William Knapman built and ran Lord Exmouth Hotel, LeFevre Peninsula (later Exeter) 1859–1862

William Knapman leased then owned White Horse Cellars, Port Adelaide 1860–1876. It was later named Black Diamond Hotel by Duncan Reid, previously captain of one of Henry Simpson's Black Diamond ships.
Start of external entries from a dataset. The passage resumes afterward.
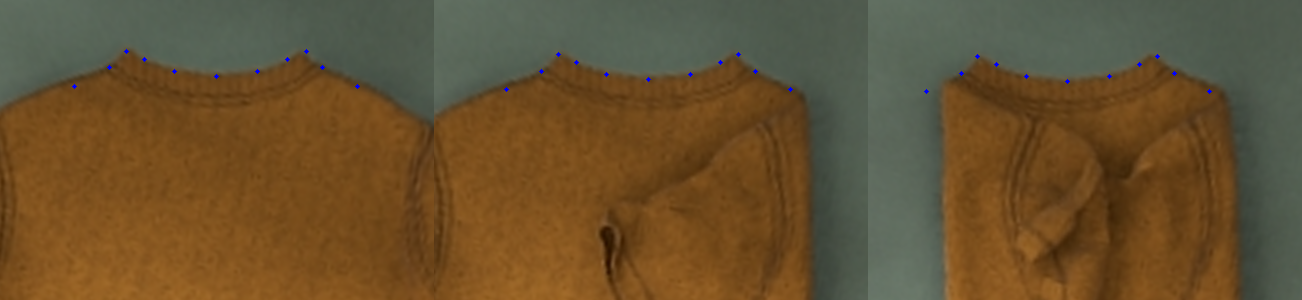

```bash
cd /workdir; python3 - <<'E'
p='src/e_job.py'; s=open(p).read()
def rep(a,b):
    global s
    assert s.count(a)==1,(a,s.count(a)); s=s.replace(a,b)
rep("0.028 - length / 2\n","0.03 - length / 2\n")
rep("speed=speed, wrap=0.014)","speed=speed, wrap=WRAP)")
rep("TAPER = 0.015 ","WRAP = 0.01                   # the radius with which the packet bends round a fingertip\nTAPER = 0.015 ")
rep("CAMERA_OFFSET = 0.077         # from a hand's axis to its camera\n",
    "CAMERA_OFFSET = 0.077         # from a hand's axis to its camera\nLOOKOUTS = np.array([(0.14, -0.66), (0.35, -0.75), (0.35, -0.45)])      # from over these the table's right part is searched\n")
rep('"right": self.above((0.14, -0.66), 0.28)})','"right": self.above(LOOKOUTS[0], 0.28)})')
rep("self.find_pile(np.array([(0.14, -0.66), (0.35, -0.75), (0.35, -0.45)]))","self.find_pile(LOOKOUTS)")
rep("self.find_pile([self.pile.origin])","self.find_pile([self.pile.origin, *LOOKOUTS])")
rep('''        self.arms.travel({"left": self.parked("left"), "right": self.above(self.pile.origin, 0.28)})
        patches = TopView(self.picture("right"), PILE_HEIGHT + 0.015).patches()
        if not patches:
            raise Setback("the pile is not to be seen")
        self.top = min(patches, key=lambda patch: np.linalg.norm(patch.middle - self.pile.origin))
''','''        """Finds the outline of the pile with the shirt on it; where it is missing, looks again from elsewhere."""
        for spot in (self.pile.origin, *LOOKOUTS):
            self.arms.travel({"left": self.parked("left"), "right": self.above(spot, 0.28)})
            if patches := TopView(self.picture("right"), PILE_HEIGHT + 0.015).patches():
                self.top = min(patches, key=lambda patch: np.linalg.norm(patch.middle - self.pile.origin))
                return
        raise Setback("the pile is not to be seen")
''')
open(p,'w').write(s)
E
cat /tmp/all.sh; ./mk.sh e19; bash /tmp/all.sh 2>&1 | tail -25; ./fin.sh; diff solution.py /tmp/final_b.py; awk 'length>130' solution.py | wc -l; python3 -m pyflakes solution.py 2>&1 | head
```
William Knapman built then ran Port Pirie Hotel 1876–1893

A. E. A. Knapman Port Pirie Hotel 1893–1902

Maria Knapman ran Pilot Boat Hotel (later West Suburban Hotel) in Port Pirie 1880–1886

J. G. W. "George" Knapman ran Howe's Hotel, Port Pirie 1885–1892

J. G. W. "George" Knapman was licensee of Railway Hotel, Solomontown, Port Pirie 1893–1899

J. G. W. "George" Knapman was licensee of Franklin Harbor Hotel, Port Lincoln 1900–1901

Benjamin Wills was briefly licensee of Crystal Brook Hotel 1875

W. H. Knapman ran Crystal Brook Hotel 1875–1878

The company Knapman and Son continued to own and operate South Australian hotels until 1973, when it was taken over by the Lion Brewing and Malting Co.